Smart homes; fed indictments; GM’s woes.

popularity

Internet of Things
Lowe’s, the home improvement retailer, is giving up on the smart home market. The company is putting its Iris Smart Home business up for sale as part of a reorganization. The retailer made a big splash at CES 2015 with its Innovation Lab offerings, which included retail service robots and the Holoroom “home improvement simulator.” The Iris product line includes multiple Iris-branded products for the home, along with products from Bosch, First Alert, General Electric, Honeywell, Nest Labs, Swann, and other manufacturers. The Iris Smart Hub ties it all together.

Cisco Systems has a contrasting perspective on smart home automation, saying connected homes will be a big driver for the Internet of Things. “Connected home applications, such as home automation, home security and video surveillance, connected white goods, and tracking applications, will represent 48%, or nearly half, of the total M2M connections by 2022, showing the pervasiveness of M2M in our lives,” Cisco states in its new white paper, Visual Networking Index: Forecast and Trends, 2017-2022.

AT&T and Emerson Electric employed IoT technology to help keep about 7,400 tons of food waste out of landfills during the past year.

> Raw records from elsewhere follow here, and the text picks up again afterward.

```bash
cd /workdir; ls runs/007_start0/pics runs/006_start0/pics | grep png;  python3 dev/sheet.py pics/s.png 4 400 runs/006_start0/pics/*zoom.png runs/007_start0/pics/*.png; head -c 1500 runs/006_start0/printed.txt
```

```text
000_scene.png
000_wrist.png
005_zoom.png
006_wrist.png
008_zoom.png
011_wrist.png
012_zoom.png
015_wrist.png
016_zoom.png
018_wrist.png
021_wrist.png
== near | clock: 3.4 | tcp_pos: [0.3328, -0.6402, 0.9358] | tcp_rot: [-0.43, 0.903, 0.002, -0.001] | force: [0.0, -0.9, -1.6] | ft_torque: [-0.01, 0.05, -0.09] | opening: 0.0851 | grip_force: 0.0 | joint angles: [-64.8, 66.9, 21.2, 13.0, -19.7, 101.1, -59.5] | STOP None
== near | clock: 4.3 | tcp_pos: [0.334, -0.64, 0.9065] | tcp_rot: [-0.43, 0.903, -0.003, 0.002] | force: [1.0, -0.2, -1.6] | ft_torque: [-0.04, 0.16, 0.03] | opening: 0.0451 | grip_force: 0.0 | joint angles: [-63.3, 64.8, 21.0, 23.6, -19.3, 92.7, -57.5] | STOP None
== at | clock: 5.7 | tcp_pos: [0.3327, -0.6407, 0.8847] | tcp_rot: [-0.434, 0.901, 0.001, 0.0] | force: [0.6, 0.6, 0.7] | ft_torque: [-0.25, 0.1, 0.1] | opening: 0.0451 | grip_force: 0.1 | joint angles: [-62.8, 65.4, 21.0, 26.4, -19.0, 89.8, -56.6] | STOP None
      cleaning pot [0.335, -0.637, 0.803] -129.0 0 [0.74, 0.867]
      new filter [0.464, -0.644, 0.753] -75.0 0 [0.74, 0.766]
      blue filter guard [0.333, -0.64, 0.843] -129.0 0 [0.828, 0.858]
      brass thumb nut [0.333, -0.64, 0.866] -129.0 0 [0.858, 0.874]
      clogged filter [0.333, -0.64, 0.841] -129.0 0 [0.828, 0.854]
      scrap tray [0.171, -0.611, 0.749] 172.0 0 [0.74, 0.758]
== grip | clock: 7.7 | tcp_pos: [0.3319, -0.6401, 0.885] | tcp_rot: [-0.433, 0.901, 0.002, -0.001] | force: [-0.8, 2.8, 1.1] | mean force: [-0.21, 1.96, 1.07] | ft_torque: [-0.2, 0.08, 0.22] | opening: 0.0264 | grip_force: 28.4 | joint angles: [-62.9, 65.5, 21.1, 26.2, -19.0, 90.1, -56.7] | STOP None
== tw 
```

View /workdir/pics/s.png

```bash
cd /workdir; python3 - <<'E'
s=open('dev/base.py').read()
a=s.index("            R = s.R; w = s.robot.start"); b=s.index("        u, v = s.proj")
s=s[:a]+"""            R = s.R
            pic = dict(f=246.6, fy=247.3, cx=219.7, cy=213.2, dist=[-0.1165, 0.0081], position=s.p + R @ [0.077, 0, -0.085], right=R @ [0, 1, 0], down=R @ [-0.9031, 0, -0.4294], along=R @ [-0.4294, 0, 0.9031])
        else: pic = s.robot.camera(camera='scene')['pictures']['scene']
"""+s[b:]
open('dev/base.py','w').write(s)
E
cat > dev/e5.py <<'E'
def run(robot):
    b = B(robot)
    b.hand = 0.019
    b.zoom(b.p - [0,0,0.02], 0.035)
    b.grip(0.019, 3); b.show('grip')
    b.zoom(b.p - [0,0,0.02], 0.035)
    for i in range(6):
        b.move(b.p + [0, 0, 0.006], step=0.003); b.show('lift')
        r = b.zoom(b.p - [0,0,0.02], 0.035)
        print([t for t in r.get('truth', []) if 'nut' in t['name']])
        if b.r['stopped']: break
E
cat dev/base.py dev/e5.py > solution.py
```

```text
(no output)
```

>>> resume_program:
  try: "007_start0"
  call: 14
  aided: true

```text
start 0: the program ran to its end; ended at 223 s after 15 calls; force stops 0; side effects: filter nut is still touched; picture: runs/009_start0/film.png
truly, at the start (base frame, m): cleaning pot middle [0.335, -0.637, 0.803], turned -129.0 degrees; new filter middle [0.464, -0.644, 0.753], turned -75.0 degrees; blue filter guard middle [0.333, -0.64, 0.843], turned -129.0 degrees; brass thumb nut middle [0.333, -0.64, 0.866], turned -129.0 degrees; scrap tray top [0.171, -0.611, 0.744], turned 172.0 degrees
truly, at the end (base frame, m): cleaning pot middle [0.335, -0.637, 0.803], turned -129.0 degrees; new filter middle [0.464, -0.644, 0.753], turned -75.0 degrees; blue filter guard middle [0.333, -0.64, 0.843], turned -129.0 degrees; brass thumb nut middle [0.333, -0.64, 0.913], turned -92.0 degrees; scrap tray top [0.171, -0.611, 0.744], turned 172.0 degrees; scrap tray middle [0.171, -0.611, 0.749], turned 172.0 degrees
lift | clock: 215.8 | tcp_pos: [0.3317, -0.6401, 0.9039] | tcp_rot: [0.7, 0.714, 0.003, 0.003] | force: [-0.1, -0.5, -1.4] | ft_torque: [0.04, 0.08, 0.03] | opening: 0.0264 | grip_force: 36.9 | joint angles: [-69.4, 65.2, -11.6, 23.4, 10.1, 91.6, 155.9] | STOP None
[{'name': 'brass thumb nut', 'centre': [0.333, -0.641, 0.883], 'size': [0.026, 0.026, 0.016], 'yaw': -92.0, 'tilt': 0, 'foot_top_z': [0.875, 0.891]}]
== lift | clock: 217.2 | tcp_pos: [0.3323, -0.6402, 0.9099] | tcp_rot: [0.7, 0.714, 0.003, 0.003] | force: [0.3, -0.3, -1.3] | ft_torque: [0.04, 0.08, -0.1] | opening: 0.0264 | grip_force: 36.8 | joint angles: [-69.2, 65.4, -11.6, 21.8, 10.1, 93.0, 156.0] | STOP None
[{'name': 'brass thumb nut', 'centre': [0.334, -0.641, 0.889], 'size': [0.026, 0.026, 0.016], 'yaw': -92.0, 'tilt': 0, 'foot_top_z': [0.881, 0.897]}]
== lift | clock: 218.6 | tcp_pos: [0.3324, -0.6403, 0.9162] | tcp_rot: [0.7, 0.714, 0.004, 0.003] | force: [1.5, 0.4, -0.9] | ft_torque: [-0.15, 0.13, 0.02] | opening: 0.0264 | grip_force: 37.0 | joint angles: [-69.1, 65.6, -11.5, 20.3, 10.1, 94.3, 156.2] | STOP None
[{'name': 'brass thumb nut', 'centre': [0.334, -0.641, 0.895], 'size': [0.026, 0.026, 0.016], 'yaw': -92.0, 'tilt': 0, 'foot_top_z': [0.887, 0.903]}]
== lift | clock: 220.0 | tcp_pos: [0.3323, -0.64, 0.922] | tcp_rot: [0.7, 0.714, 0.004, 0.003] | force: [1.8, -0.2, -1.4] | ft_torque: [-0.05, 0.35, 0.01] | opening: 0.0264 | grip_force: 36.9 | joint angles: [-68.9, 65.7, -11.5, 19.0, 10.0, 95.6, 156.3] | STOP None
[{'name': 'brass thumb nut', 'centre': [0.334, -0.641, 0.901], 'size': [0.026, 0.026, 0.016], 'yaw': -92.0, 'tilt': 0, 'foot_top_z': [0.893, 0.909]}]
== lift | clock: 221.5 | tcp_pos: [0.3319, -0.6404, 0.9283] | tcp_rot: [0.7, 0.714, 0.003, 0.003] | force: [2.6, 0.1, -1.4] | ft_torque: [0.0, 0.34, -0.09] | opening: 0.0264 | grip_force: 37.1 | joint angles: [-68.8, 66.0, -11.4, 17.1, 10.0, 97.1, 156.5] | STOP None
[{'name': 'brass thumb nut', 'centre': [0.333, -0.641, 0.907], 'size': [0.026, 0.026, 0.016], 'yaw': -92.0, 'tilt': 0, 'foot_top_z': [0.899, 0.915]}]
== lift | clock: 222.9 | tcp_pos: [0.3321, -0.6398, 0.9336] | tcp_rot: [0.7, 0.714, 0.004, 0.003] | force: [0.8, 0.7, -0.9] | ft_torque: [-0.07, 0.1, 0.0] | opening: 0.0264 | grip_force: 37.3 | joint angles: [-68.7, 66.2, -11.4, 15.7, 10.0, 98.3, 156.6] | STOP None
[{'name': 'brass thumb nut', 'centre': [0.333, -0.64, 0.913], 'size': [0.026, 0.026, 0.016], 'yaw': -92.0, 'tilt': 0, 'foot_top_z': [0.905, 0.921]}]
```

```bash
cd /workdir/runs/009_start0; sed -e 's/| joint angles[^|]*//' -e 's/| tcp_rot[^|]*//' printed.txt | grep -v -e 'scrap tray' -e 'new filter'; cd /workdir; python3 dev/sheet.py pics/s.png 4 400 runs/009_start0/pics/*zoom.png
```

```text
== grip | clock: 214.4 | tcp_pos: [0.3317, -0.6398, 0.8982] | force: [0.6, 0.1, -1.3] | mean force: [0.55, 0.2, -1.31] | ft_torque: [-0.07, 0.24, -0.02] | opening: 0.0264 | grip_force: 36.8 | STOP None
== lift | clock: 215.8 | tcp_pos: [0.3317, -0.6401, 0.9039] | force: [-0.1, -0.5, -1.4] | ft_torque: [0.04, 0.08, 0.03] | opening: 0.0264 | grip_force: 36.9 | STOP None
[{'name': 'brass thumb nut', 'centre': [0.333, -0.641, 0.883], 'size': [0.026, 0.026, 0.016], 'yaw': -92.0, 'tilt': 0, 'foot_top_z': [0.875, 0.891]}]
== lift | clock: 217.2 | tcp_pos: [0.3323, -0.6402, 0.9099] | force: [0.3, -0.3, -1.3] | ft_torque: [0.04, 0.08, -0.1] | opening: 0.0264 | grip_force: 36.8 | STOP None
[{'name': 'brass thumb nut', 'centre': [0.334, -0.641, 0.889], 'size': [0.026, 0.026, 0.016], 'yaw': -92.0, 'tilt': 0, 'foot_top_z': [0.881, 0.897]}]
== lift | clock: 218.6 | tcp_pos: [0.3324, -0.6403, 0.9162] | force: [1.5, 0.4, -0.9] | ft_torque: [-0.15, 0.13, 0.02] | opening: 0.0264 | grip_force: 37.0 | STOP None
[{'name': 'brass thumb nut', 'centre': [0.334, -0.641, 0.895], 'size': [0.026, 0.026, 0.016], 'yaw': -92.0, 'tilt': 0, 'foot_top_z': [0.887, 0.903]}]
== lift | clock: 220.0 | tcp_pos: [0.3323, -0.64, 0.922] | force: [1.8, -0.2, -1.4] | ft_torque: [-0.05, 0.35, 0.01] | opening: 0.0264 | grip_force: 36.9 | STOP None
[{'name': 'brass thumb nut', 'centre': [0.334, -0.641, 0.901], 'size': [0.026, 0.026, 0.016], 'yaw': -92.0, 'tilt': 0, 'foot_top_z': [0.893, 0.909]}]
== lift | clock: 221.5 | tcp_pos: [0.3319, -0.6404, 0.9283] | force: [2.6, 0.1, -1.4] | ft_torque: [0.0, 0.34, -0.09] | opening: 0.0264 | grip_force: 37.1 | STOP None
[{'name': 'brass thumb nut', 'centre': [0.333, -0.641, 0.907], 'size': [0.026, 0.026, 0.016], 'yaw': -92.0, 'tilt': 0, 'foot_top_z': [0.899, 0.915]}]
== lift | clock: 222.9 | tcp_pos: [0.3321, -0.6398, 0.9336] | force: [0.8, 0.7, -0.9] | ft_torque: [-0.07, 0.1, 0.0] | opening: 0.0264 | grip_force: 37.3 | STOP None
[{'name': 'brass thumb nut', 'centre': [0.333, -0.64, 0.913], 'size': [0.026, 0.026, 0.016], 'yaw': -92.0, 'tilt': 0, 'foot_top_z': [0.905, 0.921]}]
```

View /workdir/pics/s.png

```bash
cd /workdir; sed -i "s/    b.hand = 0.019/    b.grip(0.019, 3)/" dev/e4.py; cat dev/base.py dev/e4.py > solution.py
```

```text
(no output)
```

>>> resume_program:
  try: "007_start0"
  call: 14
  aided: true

AT&T provided the IoT connectivity on its network and Emerson supplied its Grind2Energy foot waste recycling system.

Cybersecurity
Carbon Black released its Holiday Threat Report on Cyber Monday, naturally. Researchers at the cybersecurity company’s Threat Analysis Unit noted that attempted cyberattacks during the holiday shopping season increased by 57.5% in 2017, compared with a year earlier. Threat activity peaks on Black Friday, Cyber Monday, and the days after Christmas, the report notes.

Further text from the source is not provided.